Now even the erstwhile party of small government, the Republicans, want to go where angels fear to tread. Former Republican Louisiana Governor Bobby Jindal recently penned a Wall Street Journal op-ed with his own wish list of government healthcare mandates. My favorite part of the piece was Jindal's promotion of telehealth as an answer to what ails us.
Said no one, ever, who's spent much time on the phone with customer service.
Perhaps the most disturbing government intrusion into the lives of citizens is the current overreach into the affairs of families of school-aged children via public education. This issue, by itself, is very likely to spell doom for the Democratic Party during the upcoming mid-terms, as parents from all walks of life, and with a variety of social and political affiliations, respond to gross intrusions into their ability to raise their own children in the manner they best deem fit.

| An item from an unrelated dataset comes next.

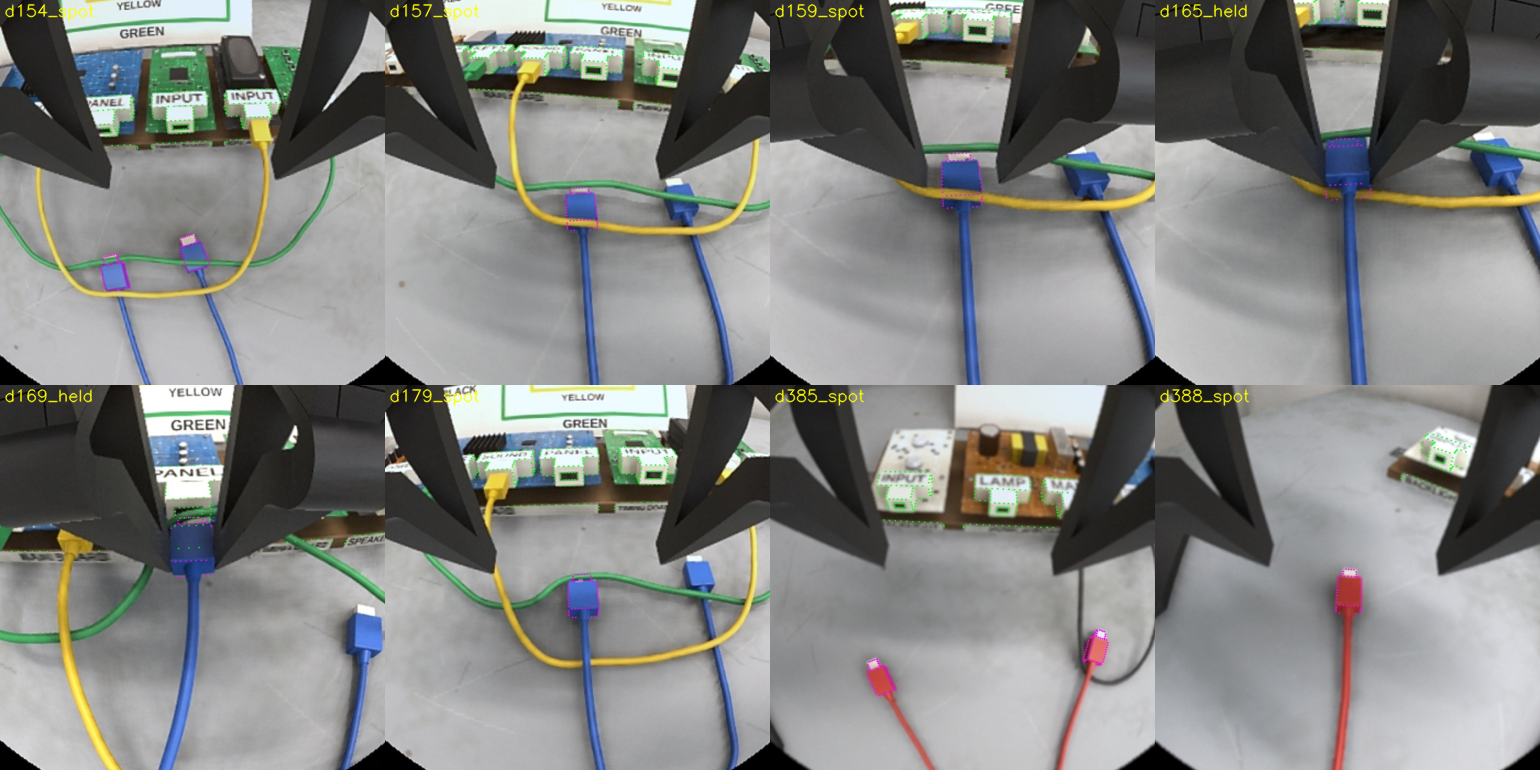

Public education is a basic responsibility of government - and has been for more than a century. For most of that time we did a commendable job of promoting upward mobility, along with career and personal satisfaction, through a robust and effective system of public education.
One of the principal reasons that families from impoverished nations around the world were willing to give up what little they had in order to come to this country was to give their kids an opportunity for a better life through our system of free public education.
Education was one of the things that we did the best, and was justifiably a source of national pride. Unfortunately, those days are gone. The very things that made our public education attractive to so many: accessibility, rigor, a focus on fundamentals (with demonstrable outcomes), a wide variety of career paths, have been substantially replaced by cultural inculcation, social and emotional learning and a near singular academic focus on college preparation.
It's generally teachers who take the hit for all of this. I'm almost positive that's missing the target. Like most every profession, the majority of teachers are reasonably good at what they do. The problem lies in the locus of overlap in the Venn diagram of a few teachers, teachers unions, teacher education programs, many school administrators, most all social justice/equity advocates and the government. For the sake of convenience, let's refer to this visual real estate as the locus of low expectations, or LOLE.
To the LOLE crowd, the very idea of academic achievement is an anathema because it results in uneven outcomes. This, of course, is not only ridiculous, but un-American. This country is about equal opportunity, not equal outcomes. But that hasn't slowed down the LOLE outfit. Not even a little.